Trump allows for renewable energy, but cites bad information

AWEA is always glad to hear about support for renewable energy, like this statement today from candidate Donald Trump,  in a press conference and a speech on energy policy to an oil industry group in Bismarck, North Dakota:

“So we can pursue all forms of energy. This includes renewable energies and the technologies of the future.”

Trump said that includes wind. However he then cited bad information that’s out-of-date, discredited, misleading, and just plain wrong, about the cost of wind, incentives to build turbines, and effects on eagles and birds.

Trump on the cost of wind energy: “Wind is very expensive, I mean wind is, without subsidy, wind doesn’t work.”

Actually: Wind is already cheaper than fossil fuels in wind-rich areas like Iowa and Texas, a statement Politifact checked and rated “True.” It’s increasingly cost-competitive not counting any incentives. The overall cost of wind-generated electricity has fallen 66 percent since 2009.

Trump on incentives: “You need massive subsidies for wind…The government should not pick winners and losers.”

Actually: All forms of energy have incentives, most of them permanent in the tax code.
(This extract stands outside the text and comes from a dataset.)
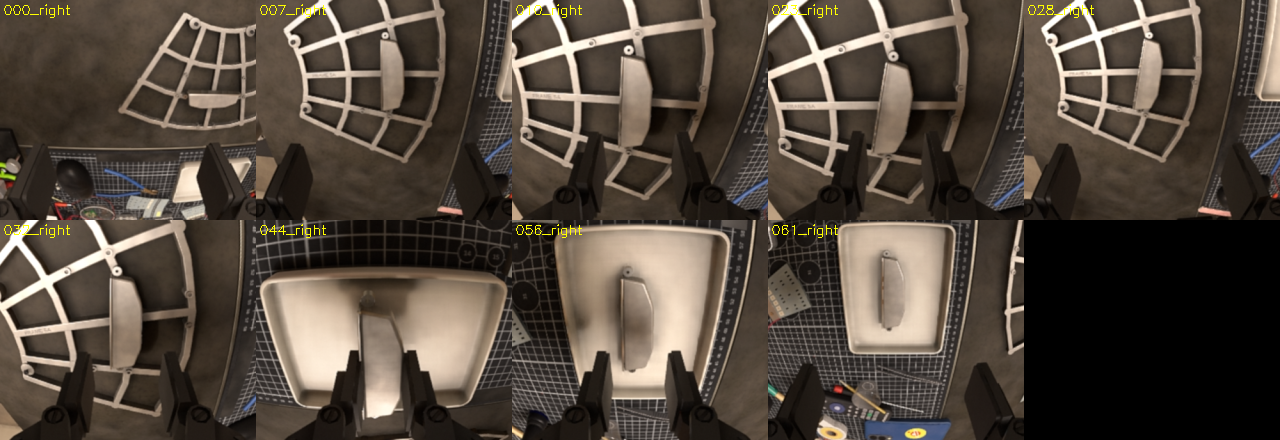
The only ones preparing to phase out their incentives are wind and the other renewable industries. The wind Production Tax Credit is set to phase out starting next year.

Trump on eagles:  “…there are places maybe for wind. But if you go to various places in California, wind is killing all of the eagles.”

Actually: Publicly available data of all known eagle fatalities shows collisions with wind turbines at modern wind farms are responsible for less than five percent of all documented human-caused golden eagle deaths. Cases of bald eagles striking turbines are even rarer. The numbers of both kinds of eagle are increasing in the Western U.S.

Trump on birds: “Wind turbines kill far more than a million birds a year, far more…so wind is, you know, it’s a problem.”

Actually: Mr. Trump’s numbers are off by orders of magnitude. Wind power has among the lowest impacts on wildlife of any way to make electricity. Leading wildlife groups like the Audubon Society, the National Wildlife Federation, and the World Wildlife Fund support responsibility sited wind turbines. Wind energy is the low-cost solution to carbon pollution in particular which threatens all wildlife. Unlike all other human sources, the wind industry works to minimize and offset the limited impacts it has on individual birds, building on a legacy of care for birds and environment.

Trump ended by saying “Despite that, I am into all types of energy. And by the way, while we’re in North Dakota, I have to say that: I love the farmers.”

We encourage Mr. Trump to love the wind farmers, too. In most cases they’re the same people: 98 percent of wind turbines are erected on private land, leased from farmers and ranchers.

So the good news about wind energy is not just it’s good for consumers and the environment, it has also given the farmers in 40 states a valuable new cash crop, as it has in North Dakota.